Learning under noisy supervision is governed by a feedback-truth gap
arXiv:2602.16829v1 Announce Type: new Abstract: When feedback is absorbed faster than task structure can be evaluated, the learner will favor feedback over truth. A two-timescale model shows this feedback-truth gap is inevitable whenever the two rates differ and vanishes only when they match. We test this prediction across neural networks trained with noisy labels (30 datasets, 2,700 runs), human probabilistic reversal learning (N = 292), and human reward/punishment learning with concurrent EEG (N = 25). In each system, truth is defined operationally: held-out labels, the objectively correct option, or the participant's pre-feedback expectation - the only non-circular reference decodable from post-feedback EEG. The gap appeared universally but was regulated differently: dense networks accumulated it as memorization; sparse-residual scaffolding suppressed it; humans generated transient over-commitment that was actively recovered. Neural over-commitment (~0.04-0.10) was amplified tenfol
arXiv:2602.16829v1 Announce Type: new Abstract: When feedback is absorbed faster than task structure can be evaluated, the learner will favor feedback over truth. A two-timescale model shows this feedback-truth gap is inevitable whenever the two rates differ and vanishes only when they match. We test this prediction across neural networks trained with noisy labels (30 datasets, 2,700 runs), human probabilistic reversal learning (N = 292), and human reward/punishment learning with concurrent EEG (N = 25). In each system, truth is defined operationally: held-out labels, the objectively correct option, or the participant's pre-feedback expectation - the only non-circular reference decodable from post-feedback EEG. The gap appeared universally but was regulated differently: dense networks accumulated it as memorization; sparse-residual scaffolding suppressed it; humans generated transient over-commitment that was actively recovered. Neural over-commitment (~0.04-0.10) was amplified tenfold into behavioral commitment (d = 3.3-3.9). The gap is a fundamental constraint on learning under noisy supervision; its consequences depend on the regulation each system employs.
Executive Summary
This article presents a groundbreaking study on the inevitability of a 'feedback-truth gap' in learning systems, particularly when feedback is absorbed faster than task structure can be evaluated. The researchers employed a two-timescale model, which predicted that this gap is unavoidable when the rates of feedback absorption and task evaluation differ. The study tested this prediction across diverse systems, including neural networks, human probabilistic reversal learning, and human reward/punishment learning with concurrent EEG. The findings suggest that the feedback-truth gap is a fundamental constraint on learning under noisy supervision, with its consequences depending on the regulation employed by each system.

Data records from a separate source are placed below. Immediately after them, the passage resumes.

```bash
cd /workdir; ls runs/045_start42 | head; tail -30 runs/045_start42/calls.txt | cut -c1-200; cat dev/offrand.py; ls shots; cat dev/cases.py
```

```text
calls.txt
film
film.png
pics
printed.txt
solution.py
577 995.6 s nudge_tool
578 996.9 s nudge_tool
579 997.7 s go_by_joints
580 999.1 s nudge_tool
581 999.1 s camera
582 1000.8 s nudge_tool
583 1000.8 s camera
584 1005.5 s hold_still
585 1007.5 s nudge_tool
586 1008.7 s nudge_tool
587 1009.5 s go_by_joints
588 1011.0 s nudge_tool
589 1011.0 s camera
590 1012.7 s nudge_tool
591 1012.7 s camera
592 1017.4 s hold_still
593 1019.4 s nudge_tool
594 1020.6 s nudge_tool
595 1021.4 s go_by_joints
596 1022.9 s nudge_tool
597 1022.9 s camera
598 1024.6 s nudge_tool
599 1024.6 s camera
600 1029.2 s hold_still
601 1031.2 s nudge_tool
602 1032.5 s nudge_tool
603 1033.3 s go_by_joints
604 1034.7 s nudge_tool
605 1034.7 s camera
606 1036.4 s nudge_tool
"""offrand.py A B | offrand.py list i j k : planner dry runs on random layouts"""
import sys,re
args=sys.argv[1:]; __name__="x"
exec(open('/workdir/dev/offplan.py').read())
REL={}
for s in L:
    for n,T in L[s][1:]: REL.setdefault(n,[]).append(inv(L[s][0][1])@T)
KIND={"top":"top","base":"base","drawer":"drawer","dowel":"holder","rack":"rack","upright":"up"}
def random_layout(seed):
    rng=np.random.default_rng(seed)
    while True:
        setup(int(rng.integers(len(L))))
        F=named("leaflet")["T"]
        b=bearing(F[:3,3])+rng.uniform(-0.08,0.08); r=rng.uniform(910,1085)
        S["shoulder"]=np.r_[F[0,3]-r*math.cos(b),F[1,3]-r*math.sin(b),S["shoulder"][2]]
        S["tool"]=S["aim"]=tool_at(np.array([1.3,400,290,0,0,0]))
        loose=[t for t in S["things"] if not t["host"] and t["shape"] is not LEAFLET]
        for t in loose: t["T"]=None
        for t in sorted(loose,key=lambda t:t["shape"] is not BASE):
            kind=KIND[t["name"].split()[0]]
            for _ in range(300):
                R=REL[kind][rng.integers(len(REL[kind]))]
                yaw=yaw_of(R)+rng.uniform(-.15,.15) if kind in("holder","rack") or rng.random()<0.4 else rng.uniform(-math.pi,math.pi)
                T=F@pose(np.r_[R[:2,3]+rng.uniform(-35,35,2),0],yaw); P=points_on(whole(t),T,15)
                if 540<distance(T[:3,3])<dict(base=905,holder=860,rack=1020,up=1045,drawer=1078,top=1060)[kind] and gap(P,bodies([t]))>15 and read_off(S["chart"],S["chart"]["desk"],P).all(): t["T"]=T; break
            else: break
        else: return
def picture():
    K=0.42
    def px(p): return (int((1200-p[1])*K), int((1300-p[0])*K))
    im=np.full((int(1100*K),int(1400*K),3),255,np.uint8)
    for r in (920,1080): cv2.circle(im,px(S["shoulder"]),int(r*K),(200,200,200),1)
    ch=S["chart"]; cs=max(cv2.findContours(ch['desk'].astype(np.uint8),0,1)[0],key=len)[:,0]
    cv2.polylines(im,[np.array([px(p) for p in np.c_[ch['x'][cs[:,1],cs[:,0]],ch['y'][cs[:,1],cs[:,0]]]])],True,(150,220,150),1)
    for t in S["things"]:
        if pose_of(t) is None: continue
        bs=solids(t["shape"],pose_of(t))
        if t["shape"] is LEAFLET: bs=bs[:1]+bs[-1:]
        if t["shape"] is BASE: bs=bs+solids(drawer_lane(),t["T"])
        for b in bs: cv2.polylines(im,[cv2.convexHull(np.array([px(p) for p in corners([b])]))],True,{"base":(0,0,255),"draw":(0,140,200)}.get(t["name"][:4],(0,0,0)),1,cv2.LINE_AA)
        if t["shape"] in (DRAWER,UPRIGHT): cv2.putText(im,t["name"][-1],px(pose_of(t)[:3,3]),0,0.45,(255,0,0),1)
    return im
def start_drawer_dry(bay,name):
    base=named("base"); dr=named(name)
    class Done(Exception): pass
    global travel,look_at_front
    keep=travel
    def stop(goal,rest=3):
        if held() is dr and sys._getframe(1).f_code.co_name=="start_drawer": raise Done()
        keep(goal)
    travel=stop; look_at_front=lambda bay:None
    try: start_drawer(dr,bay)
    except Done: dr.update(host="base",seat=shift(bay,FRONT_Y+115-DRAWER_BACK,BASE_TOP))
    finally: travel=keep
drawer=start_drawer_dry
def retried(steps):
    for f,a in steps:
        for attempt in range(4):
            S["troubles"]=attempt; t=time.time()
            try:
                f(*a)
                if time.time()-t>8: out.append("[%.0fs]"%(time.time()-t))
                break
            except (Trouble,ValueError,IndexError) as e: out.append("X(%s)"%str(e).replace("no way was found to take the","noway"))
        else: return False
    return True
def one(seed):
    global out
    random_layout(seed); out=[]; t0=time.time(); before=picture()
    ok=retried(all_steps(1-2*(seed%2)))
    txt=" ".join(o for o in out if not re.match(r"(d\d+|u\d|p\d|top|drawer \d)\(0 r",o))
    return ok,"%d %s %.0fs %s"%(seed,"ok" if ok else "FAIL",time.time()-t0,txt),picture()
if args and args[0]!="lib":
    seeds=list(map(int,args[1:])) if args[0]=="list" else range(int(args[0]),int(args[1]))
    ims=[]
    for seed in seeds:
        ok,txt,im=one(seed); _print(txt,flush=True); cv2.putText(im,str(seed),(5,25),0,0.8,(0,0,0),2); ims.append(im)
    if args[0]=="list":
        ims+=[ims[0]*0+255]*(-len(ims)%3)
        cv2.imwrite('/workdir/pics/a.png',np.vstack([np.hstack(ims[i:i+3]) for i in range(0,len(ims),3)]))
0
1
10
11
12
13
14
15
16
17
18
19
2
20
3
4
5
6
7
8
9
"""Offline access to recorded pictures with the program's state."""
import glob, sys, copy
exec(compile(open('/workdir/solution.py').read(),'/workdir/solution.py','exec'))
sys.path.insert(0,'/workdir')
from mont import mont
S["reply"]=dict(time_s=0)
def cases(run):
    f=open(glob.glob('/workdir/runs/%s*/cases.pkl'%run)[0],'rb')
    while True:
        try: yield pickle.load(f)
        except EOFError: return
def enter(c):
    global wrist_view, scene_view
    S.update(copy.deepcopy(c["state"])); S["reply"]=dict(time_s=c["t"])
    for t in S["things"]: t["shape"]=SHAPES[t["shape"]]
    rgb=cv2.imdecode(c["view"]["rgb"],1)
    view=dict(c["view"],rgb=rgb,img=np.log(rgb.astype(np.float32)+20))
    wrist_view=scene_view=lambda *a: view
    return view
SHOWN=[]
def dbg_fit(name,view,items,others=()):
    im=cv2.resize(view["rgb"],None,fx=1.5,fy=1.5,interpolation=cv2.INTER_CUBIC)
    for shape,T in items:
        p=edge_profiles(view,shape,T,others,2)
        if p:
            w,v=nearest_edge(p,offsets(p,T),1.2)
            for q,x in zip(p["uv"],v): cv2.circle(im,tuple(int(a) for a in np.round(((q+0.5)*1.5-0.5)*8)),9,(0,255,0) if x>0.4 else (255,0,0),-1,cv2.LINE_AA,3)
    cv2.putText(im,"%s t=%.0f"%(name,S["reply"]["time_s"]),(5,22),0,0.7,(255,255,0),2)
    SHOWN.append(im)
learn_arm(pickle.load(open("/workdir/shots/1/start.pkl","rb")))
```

The study's results have significant implications for the development of learning algorithms and the understanding of human learning processes.
Key Points
- ▸ The 'feedback-truth gap' is a universal phenomenon in learning systems when feedback is absorbed faster than task structure can be evaluated.
- ▸ The gap is inevitable when the rates of feedback absorption and task evaluation differ.
- ▸ The regulation of the gap depends on the learning system, with different systems employing distinct mechanisms to mitigate its effects.
Merits
Theoretical significance
The study presents a novel theoretical framework that explains the inevitability of the feedback-truth gap, providing a fundamental understanding of learning under noisy supervision.
Methodological rigor
The study employs a robust methodology, testing the prediction across diverse systems, including neural networks, human probabilistic reversal learning, and human reward/punishment learning with concurrent EEG.
Demerits
Limited scope
The study's focus on the feedback-truth gap may limit its scope, as other factors influencing learning under noisy supervision may be overlooked.
Need for further experimentation
Replication and extension of the study's findings in different contexts and with varied populations are necessary to confirm its generalizability.
Expert Commentary
The study's findings have significant implications for the development of learning algorithms and the understanding of human learning processes. The feedback-truth gap is a fundamental constraint on learning under noisy supervision, and its consequences depend on the regulation employed by each system. The study's results suggest that learning algorithms should be designed to account for this gap, incorporating mechanisms to mitigate its effects. Furthermore, the study's findings have policy implications, particularly in situations where noisy supervision is inevitable. The development of policies and guidelines for the use of learning algorithms in real-world applications requires a deep understanding of the feedback-truth gap and its consequences.
Recommendations
- ✓ Future studies should investigate the feedback-truth gap in different contexts and with varied populations to confirm its generalizability.
- ✓ Developing learning algorithms that can effectively learn from noisy labels and mitigate the effects of the feedback-truth gap is essential for real-world applications.